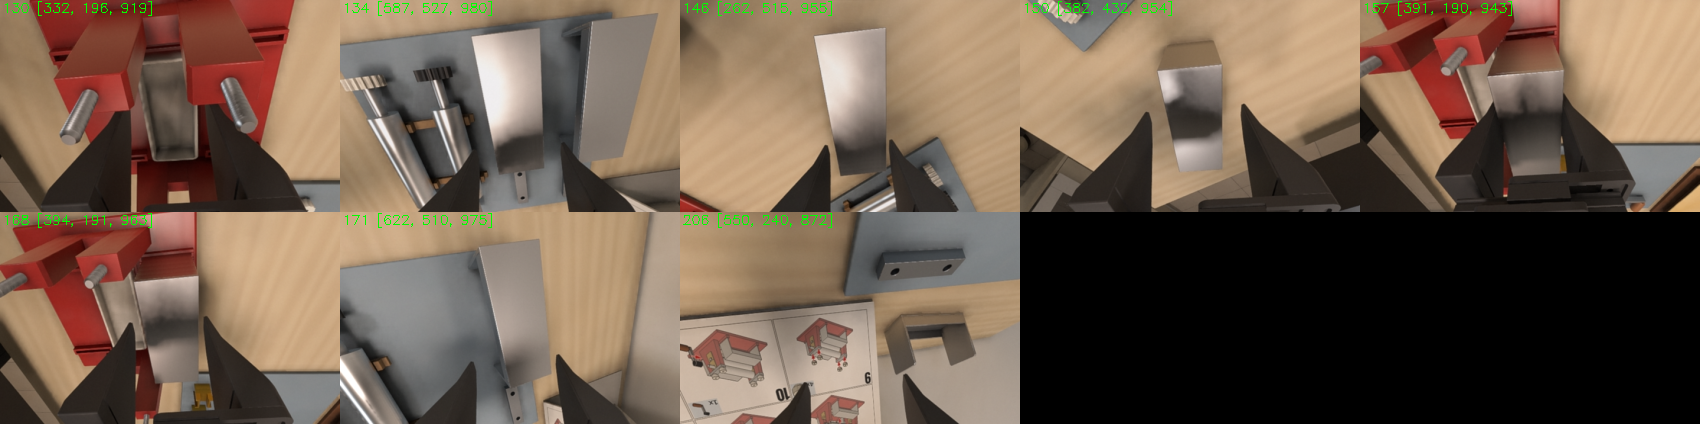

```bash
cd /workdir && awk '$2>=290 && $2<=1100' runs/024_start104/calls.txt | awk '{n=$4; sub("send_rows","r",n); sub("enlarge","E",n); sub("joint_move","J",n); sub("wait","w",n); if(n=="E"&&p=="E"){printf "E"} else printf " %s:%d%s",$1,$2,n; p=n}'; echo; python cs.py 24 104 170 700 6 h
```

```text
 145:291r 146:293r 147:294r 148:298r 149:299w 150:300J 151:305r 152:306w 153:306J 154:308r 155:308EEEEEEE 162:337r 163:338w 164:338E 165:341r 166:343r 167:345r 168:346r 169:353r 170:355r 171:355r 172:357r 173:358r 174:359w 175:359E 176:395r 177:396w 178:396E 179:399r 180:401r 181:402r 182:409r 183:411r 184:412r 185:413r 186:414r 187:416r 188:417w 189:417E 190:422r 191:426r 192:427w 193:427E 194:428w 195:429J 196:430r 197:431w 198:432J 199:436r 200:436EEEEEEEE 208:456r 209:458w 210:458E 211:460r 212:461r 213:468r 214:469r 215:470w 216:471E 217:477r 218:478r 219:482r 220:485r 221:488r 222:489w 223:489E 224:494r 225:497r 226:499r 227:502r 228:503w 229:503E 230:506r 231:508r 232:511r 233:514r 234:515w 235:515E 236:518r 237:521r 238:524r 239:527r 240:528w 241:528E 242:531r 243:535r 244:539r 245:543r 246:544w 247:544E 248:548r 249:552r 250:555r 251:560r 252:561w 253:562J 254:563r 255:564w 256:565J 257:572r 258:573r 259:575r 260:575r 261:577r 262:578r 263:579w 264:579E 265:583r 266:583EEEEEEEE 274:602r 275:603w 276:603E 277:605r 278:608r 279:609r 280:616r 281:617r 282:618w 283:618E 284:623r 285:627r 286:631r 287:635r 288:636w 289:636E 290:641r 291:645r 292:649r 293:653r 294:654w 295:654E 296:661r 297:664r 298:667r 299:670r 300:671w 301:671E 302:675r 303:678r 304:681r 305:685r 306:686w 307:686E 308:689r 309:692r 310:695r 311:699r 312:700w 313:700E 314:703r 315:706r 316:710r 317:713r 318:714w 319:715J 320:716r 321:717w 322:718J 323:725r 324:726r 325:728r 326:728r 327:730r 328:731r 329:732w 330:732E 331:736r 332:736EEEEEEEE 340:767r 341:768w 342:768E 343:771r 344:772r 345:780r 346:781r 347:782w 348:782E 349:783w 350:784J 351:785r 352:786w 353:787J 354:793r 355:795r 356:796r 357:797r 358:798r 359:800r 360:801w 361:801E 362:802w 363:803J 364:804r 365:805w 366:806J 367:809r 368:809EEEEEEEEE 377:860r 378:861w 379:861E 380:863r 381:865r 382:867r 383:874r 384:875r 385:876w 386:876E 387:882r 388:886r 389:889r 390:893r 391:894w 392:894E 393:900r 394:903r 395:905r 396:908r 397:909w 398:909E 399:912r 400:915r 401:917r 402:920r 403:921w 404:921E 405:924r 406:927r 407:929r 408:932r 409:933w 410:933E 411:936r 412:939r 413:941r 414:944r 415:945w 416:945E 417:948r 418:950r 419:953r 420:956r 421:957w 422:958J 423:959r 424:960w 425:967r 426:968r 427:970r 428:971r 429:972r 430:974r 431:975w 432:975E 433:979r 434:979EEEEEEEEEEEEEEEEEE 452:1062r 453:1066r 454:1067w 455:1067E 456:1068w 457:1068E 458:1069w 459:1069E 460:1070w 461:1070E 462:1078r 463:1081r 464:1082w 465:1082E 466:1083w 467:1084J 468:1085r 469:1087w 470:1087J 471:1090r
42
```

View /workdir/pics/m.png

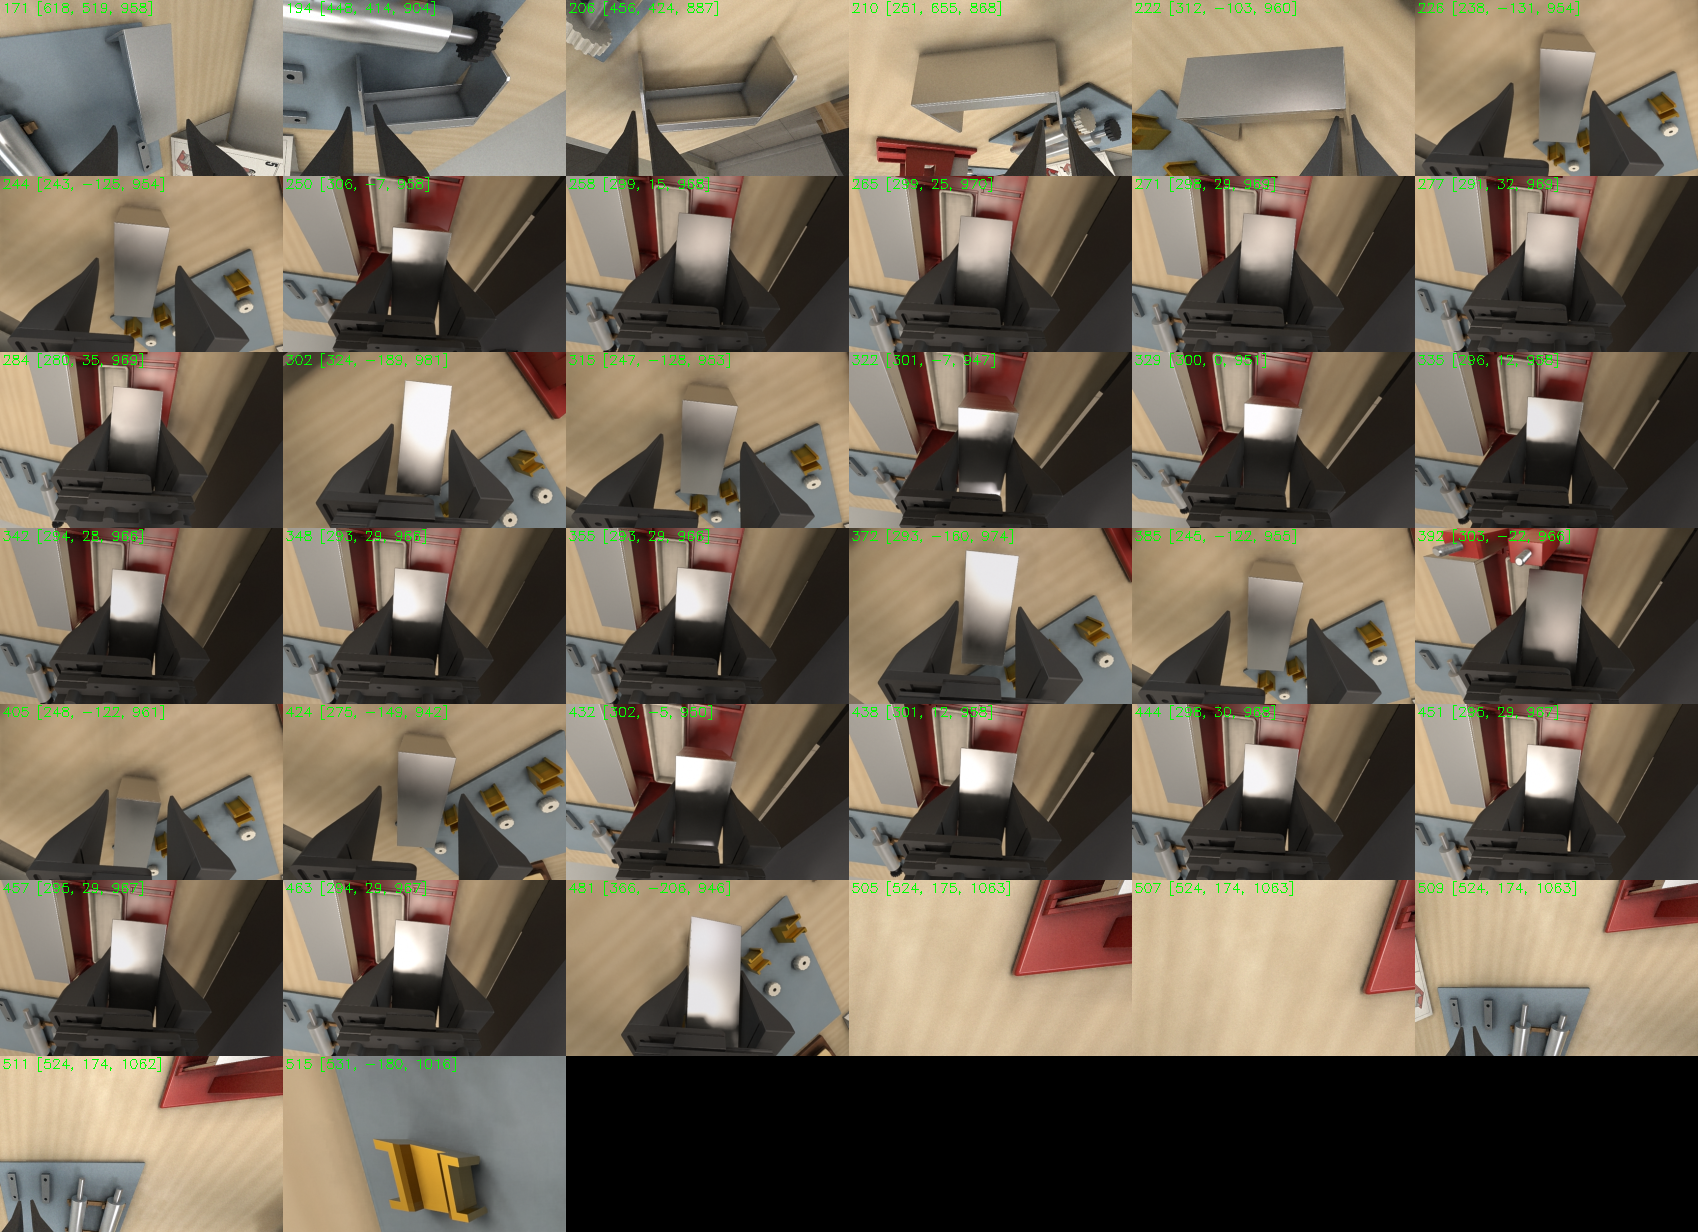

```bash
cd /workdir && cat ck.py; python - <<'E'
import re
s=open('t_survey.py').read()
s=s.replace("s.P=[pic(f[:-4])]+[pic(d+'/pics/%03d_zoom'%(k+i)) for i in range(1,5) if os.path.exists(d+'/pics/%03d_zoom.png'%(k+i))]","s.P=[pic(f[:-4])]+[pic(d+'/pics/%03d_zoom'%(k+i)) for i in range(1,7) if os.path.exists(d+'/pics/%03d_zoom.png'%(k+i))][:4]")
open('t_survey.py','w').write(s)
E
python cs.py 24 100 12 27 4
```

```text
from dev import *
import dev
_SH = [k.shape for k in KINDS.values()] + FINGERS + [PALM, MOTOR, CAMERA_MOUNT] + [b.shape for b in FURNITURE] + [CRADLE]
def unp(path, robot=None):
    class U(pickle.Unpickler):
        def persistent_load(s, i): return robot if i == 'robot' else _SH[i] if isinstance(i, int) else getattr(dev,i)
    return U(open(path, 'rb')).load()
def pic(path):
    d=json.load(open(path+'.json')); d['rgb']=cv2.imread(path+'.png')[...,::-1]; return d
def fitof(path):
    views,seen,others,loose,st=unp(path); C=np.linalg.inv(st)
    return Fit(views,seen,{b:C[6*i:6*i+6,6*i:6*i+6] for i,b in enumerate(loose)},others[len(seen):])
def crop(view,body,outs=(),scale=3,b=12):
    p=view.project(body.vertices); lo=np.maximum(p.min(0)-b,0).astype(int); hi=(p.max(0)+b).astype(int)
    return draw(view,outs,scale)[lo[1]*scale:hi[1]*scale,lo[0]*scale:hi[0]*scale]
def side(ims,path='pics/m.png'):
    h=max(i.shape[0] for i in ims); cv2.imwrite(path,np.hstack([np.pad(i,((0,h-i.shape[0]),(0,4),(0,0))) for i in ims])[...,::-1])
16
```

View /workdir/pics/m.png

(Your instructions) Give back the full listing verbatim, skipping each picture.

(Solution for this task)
```bash
cd /workdir && awk '$2>=290 && $2<=1100' runs/024_start104/calls.txt | awk '{n=$4; sub("send_rows","r",n); sub("enlarge","E",n); sub("joint_move","J",n); sub("wait","w",n); if(n=="E"&&p=="E"){printf "E"} else printf " %s:%d%s",$1,$2,n; p=n}'; echo; python cs.py 24 104 170 700 6 h
```

```text
 145:291r 146:293r 147:294r 148:298r 149:299w 150:300J 151:305r 152:306w 153:306J 154:308r 155:308EEEEEEE 162:337r 163:338w 164:338E 165:341r 166:343r 167:345r 168:346r 169:353r 170:355r 171:355r 172:357r 173:358r 174:359w 175:359E 176:395r 177:396w 178:396E 179:399r 180:401r 181:402r 182:409r 183:411r 184:412r 185:413r 186:414r 187:416r 188:417w 189:417E 190:422r 191:426r 192:427w 193:427E 194:428w 195:429J 196:430r 197:431w 198:432J 199:436r 200:436EEEEEEEE 208:456r 209:458w 210:458E 211:460r 212:461r 213:468r 214:469r 215:470w 216:471E 217:477r 218:478r 219:482r 220:485r 221:488r 222:489w 223:489E 224:494r 225:497r 226:499r 227:502r 228:503w 229:503E 230:506r 231:508r 232:511r 233:514r 234:515w 235:515E 236:518r 237:521r 238:524r 239:527r 240:528w 241:528E 242:531r 243:535r 244:539r 245:543r 246:544w 247:544E 248:548r 249:552r 250:555r 251:560r 252:561w 253:562J 254:563r 255:564w 256:565J 257:572r 258:573r 259:575r 260:575r 261:577r 262:578r 263:579w 264:579E 265:583r 266:583EEEEEEEE 274:602r 275:603w 276:603E 277:605r 278:608r 279:609r 280:616r 281:617r 282:618w 283:618E 284:623r 285:627r 286:631r 287:635r 288:636w 289:636E 290:641r 291:645r 292:649r 293:653r 294:654w 295:654E 296:661r 297:664r 298:667r 299:670r 300:671w 301:671E 302:675r 303:678r 304:681r 305:685r 306:686w 307:686E 308:689r 309:692r 310:695r 311:699r 312:700w 313:700E 314:703r 315:706r 316:710r 317:713r 318:714w 319:715J 320:716r 321:717w 322:718J 323:725r 324:726r 325:728r 326:728r 327:730r 328:731r 329:732w 330:732E 331:736r 332:736EEEEEEEE 340:767r 341:768w 342:768E 343:771r 344:772r 345:780r 346:781r 347:782w 348:782E 349:783w 350:784J 351:785r 352:786w 353:787J 354:793r 355:795r 356:796r 357:797r 358:798r 359:800r 360:801w 361:801E 362:802w 363:803J 364:804r 365:805w 366:806J 367:809r 368:809EEEEEEEEE 377:860r 378:861w 379:861E 380:863r 381:865r 382:867r 383:874r 384:875r 385:876w 386:876E 387:882r 388:886r 389:889r 390:893r 391:894w 392:894E 393:900r 394:903r 395:905r 396:908r 397:909w 398:909E 399:912r 400:915r 401:917r 402:920r 403:921w 404:921E 405:924r 406:927r 407:929r 408:932r 409:933w 410:933E 411:936r 412:939r 413:941r 414:944r 415:945w 416:945E 417:948r 418:950r 419:953r 420:956r 421:957w 422:958J 423:959r 424:960w 425:967r 426:968r 427:970r 428:971r 429:972r 430:974r 431:975w 432:975E 433:979r 434:979EEEEEEEEEEEEEEEEEE 452:1062r 453:1066r 454:1067w 455:1067E 456:1068w 457:1068E 458:1069w 459:1069E 460:1070w 461:1070E 462:1078r 463:1081r 464:1082w 465:1082E 466:1083w 467:1084J 468:1085r 469:1087w 470:1087J 471:1090r
42
```

View /workdir/pics/m.png


```bash
cd /workdir && cat ck.py; python - <<'E'
import re
s=open('t_survey.py').read()
s=s.replace("s.P=[pic(f[:-4])]+[pic(d+'/pics/%03d_zoom'%(k+i)) for i in range(1,5) if os.path.exists(d+'/pics/%03d_zoom.png'%(k+i))]","s.P=[pic(f[:-4])]+[pic(d+'/pics/%03d_zoom'%(k+i)) for i in range(1,7) if os.path.exists(d+'/pics/%03d_zoom.png'%(k+i))][:4]")
open('t_survey.py','w').write(s)
E
python cs.py 24 100 12 27 4
```

```text
from dev import *
import dev
_SH = [k.shape for k in KINDS.values()] + FINGERS + [PALM, MOTOR, CAMERA_MOUNT] + [b.shape for b in FURNITURE] + [CRADLE]
def unp(path, robot=None):
    class U(pickle.Unpickler):
        def persistent_load(s, i): return robot if i == 'robot' else _SH[i] if isinstance(i, int) else getattr(dev,i)
    return U(open(path, 'rb')).load()
def pic(path):
    d=json.load(open(path+'.json')); d['rgb']=cv2.imread(path+'.png')[...,::-1]; return d
def fitof(path):
    views,seen,others,loose,st=unp(path); C=np.linalg.inv(st)
    return Fit(views,seen,{b:C[6*i:6*i+6,6*i:6*i+6] for i,b in enumerate(loose)},others[len(seen):])
def crop(view,body,outs=(),scale=3,b=12):
    p=view.project(body.vertices); lo=np.maximum(p.min(0)-b,0).astype(int); hi=(p.max(0)+b).astype(int)
    return draw(view,outs,scale)[lo[1]*scale:hi[1]*scale,lo[0]*scale:hi[0]*scale]
def side(ims,path='pics/m.png'):
    h=max(i.shape[0] for i in ims); cv2.imwrite(path,np.hstack([np.pad(i,((0,h-i.shape[0]),(0,4),(0,0))) for i in ims])[...,::-1])
16
```

View /workdir/pics/m.png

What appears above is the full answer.